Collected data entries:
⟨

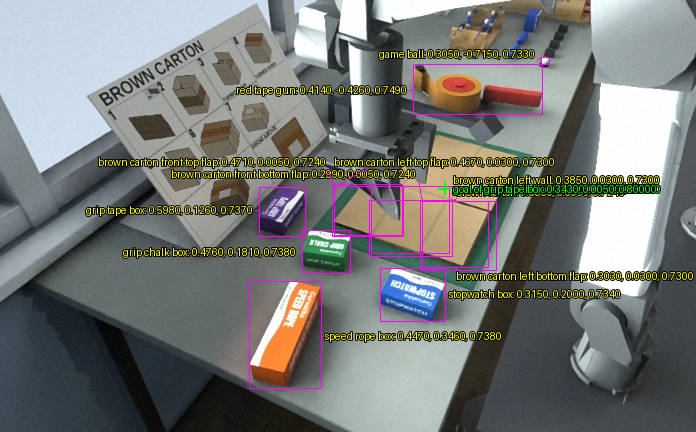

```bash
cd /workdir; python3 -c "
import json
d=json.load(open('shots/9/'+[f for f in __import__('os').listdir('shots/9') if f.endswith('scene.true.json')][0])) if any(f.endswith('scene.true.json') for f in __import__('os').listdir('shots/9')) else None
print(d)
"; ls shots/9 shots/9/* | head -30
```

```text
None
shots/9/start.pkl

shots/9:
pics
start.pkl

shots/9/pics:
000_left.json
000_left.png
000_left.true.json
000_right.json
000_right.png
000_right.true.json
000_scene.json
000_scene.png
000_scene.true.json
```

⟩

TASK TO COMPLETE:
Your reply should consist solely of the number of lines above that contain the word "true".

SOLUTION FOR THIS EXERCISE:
4